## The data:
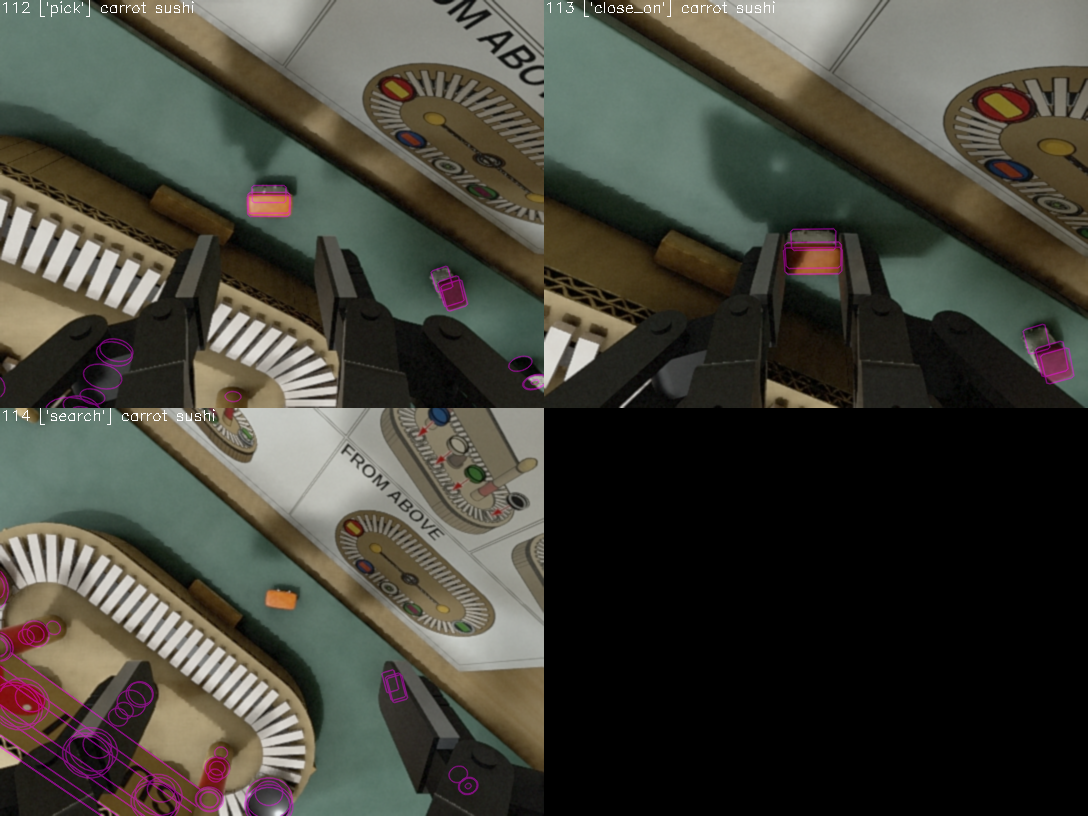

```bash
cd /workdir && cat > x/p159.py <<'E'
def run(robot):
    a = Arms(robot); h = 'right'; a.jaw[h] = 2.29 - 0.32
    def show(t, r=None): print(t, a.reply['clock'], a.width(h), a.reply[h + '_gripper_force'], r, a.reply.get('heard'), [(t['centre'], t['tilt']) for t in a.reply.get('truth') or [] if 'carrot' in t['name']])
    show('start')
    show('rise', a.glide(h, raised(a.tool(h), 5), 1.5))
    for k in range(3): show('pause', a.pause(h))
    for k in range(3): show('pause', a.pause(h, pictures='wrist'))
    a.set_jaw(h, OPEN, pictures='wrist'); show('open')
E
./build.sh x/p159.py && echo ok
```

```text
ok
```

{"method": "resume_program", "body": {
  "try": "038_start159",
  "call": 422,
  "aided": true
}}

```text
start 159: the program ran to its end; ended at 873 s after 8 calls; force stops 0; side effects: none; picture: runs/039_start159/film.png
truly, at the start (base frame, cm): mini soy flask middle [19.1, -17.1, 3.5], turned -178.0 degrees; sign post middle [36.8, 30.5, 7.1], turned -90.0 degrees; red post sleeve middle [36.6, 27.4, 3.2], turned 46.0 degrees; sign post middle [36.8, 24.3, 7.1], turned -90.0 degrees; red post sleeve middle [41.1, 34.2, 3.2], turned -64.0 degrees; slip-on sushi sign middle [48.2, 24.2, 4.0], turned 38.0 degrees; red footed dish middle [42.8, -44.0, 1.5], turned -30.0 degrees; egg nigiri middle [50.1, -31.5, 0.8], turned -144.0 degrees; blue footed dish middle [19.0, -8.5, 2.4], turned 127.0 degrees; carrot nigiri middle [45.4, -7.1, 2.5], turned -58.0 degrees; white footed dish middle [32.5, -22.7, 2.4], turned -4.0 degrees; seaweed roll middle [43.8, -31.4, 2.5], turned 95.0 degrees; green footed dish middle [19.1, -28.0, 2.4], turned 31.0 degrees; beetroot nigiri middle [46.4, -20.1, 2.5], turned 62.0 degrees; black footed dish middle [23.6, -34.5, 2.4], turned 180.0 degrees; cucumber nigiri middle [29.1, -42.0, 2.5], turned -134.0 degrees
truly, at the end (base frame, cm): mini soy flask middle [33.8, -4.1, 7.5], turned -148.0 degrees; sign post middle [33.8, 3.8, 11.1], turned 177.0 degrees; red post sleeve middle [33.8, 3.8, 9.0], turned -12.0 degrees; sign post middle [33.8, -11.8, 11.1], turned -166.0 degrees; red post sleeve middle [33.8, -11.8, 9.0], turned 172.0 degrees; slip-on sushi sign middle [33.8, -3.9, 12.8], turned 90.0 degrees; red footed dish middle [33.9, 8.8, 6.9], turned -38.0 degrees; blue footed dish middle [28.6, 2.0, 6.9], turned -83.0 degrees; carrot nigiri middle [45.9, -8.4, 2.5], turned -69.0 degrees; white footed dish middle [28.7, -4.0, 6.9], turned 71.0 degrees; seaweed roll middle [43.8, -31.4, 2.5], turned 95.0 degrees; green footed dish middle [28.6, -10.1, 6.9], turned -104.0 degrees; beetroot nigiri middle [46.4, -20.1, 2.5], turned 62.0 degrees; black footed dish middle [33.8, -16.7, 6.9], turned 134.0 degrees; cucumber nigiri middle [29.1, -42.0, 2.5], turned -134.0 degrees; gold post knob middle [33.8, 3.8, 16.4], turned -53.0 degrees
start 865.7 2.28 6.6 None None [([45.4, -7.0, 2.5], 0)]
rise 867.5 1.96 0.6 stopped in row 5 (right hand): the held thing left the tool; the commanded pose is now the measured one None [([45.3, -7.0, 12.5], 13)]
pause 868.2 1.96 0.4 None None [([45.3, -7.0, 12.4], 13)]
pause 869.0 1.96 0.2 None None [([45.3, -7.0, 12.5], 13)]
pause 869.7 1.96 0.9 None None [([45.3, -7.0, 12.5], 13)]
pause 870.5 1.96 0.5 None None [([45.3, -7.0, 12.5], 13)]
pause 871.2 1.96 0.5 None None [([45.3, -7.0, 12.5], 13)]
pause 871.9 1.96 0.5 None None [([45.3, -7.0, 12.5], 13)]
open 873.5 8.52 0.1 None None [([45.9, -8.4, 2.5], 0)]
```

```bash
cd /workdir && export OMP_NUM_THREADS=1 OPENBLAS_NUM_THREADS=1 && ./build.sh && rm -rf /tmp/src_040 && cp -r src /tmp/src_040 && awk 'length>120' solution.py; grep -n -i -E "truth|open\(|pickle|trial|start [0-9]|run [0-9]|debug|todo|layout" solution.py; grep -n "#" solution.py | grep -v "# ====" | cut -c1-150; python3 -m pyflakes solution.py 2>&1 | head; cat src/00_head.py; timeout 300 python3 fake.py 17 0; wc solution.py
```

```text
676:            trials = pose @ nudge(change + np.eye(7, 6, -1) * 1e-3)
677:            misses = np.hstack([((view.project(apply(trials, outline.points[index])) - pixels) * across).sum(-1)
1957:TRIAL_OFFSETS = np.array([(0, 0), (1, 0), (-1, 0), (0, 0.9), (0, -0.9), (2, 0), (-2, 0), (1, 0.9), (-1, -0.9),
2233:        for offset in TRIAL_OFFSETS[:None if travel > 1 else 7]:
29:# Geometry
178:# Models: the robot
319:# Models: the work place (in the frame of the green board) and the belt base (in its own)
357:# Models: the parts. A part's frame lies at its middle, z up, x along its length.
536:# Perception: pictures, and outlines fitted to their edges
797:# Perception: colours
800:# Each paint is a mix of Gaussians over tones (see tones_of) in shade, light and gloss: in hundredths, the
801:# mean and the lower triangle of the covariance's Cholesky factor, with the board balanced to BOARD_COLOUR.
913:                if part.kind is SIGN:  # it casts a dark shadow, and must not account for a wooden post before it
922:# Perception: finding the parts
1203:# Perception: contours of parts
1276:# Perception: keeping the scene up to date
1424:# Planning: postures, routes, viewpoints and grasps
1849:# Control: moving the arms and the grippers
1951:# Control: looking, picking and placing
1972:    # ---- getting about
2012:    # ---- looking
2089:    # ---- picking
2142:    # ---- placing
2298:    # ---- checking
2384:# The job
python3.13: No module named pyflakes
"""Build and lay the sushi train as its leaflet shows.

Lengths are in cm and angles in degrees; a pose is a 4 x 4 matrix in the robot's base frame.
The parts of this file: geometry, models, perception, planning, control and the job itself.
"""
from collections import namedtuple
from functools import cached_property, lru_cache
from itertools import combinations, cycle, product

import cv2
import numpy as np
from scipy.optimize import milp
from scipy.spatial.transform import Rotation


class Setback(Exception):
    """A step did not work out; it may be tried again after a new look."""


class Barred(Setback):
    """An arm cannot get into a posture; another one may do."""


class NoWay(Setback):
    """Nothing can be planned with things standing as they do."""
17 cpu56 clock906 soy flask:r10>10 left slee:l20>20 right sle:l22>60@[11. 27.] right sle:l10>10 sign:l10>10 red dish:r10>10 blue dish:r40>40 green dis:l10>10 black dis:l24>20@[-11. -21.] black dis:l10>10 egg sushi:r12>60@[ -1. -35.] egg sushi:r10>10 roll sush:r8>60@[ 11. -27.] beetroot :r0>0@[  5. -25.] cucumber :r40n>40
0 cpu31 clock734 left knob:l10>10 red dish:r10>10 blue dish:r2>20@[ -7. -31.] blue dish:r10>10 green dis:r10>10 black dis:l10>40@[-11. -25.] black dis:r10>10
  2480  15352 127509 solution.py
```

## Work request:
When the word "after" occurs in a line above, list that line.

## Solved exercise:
start 159: the program ran to its end; ended at 873 s after 8 calls; force stops 0; side effects: none; picture: runs/039_start159/film.png
    """A step did not work out; it may be tried again after a new look."""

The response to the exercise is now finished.